A deep facial landmarks detection with facial contour and facial components constraint

In this paper, we propose a new facial landmarks detection method based on deep learning with facial contour and facial components constraints. The proposed deep convolutional neural networks (DCNNs) for facial landmark detection consists of two deep networks: one DCNN is to detect landmarks constrained on the facial contour and the other is to detect landmarks constrained on facial components. A novel DCNN structure for the landmarks detection with facial component constraints is proposed, which branches the network at higher layers in order to capture the intricate local facial components features. Moreover, a novel learning strategy is proposed to learn the DCNN for detecting the landmarks on the facial contour by exploiting the relationship between facial contour landmarks and those on facial components. Experimental results have shown that the proposed method outperforms the state-of-the-art FLD methods.

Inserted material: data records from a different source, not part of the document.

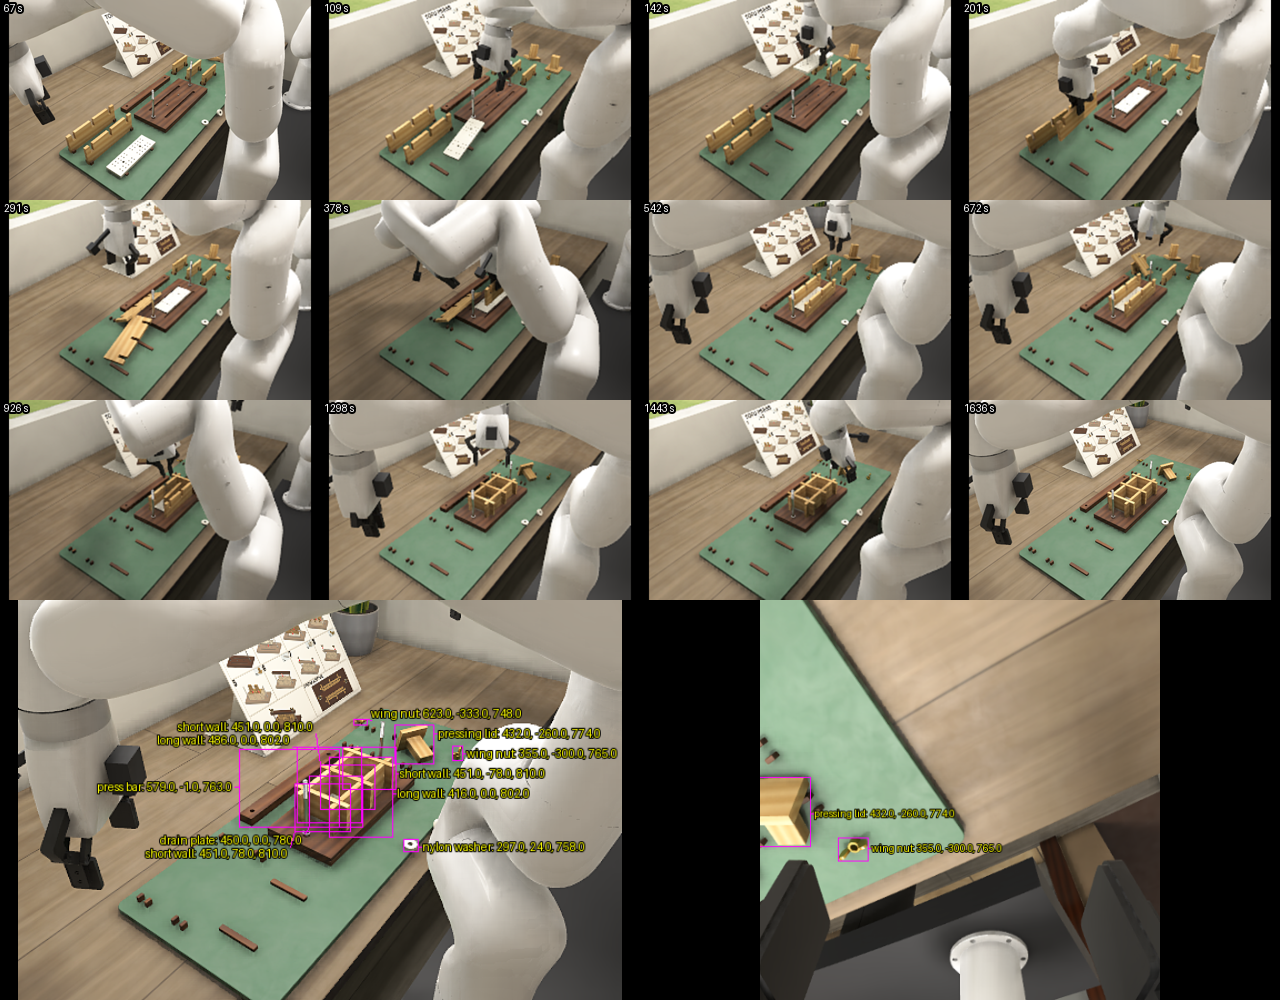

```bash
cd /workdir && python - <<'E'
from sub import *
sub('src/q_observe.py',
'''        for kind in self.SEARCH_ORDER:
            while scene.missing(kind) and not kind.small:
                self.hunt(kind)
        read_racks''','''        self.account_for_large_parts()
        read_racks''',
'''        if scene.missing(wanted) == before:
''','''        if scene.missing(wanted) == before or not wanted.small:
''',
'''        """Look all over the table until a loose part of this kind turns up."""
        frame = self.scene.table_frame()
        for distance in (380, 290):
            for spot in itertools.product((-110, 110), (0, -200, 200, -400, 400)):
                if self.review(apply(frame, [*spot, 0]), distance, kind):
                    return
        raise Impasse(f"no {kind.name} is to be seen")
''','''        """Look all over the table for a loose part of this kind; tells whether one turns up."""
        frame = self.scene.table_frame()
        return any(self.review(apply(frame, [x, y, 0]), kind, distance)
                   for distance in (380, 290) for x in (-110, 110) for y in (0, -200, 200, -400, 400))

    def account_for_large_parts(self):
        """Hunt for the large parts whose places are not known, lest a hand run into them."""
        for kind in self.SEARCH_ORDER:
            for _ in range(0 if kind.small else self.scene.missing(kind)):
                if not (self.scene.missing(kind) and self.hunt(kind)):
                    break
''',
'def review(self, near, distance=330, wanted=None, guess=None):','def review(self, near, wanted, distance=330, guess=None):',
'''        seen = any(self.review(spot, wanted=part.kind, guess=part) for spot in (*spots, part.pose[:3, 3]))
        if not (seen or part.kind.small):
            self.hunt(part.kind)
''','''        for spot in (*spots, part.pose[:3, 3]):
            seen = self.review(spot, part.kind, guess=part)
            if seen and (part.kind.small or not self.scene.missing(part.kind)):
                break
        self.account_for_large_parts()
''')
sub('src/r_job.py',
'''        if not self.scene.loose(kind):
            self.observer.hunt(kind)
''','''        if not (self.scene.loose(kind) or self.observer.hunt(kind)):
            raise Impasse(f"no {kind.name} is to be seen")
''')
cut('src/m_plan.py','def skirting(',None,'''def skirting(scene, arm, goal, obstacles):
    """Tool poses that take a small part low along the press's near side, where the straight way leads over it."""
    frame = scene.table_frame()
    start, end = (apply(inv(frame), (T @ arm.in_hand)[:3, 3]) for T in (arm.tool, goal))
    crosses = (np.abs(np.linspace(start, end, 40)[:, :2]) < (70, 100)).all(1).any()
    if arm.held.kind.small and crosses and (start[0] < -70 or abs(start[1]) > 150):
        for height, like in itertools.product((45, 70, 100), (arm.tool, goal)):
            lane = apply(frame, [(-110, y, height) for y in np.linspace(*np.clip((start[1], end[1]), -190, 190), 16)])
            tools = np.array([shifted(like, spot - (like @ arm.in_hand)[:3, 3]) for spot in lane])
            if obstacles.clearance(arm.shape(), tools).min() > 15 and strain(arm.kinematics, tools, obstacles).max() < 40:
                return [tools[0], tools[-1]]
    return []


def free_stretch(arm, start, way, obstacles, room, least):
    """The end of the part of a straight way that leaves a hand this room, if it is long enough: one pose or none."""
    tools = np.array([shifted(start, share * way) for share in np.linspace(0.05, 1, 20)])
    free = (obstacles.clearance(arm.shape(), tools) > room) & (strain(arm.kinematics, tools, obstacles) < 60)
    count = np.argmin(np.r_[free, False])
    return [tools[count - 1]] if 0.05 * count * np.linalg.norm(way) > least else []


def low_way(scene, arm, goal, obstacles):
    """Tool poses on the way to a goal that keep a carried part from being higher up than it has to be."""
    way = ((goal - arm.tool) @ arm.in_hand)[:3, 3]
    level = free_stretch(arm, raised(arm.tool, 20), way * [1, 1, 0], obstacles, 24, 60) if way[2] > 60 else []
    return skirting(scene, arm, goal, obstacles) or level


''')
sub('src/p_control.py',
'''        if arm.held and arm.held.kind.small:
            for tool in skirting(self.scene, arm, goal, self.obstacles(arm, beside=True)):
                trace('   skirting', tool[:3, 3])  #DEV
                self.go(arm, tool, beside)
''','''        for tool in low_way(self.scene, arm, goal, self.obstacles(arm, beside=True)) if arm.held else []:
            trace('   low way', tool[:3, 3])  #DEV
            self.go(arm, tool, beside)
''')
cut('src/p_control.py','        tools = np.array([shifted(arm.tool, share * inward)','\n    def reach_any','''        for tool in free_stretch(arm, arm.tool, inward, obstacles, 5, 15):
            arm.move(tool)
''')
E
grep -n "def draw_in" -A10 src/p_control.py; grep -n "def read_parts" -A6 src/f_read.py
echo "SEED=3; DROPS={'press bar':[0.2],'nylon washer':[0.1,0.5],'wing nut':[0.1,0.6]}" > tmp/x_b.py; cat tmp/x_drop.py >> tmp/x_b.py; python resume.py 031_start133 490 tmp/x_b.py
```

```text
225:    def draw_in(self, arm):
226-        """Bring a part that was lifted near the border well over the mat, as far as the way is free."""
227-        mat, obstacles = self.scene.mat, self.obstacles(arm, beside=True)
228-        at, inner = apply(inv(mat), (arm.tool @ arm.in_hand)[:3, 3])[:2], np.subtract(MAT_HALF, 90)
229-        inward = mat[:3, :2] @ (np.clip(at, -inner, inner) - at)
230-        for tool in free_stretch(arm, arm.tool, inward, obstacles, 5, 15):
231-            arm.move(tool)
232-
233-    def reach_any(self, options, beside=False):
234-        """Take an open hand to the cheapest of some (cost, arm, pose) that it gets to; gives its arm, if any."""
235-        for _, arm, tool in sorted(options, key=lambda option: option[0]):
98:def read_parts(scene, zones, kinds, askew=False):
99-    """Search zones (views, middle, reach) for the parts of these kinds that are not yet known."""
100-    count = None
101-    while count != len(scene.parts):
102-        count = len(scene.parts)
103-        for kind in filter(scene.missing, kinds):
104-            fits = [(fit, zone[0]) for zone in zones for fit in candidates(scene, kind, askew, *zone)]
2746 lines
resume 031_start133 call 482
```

Spatio-temporal representation for face authentication by using multi-task learning with human attributes

For human identification, facial motion is useful in representing specific dynamic signature. In this paper, we present an effective spatio-temporal representation from facial motion as well as appearance by devising a 3D convolutional neural network (CNN). To maintain the intra-class invariance with limited number of training samples, a multi-task learning approach with human attributes, which are high-level semantic descriptions for identity, has been proposed. Identity-related human attributes can be leveraged to learn the 3D CNN. Comparative experiment has showed that the proposed method improves the performance of the face-based authentication system compared to conventional methods by effectively encoding facial appearance and motions with identity-related human attributes.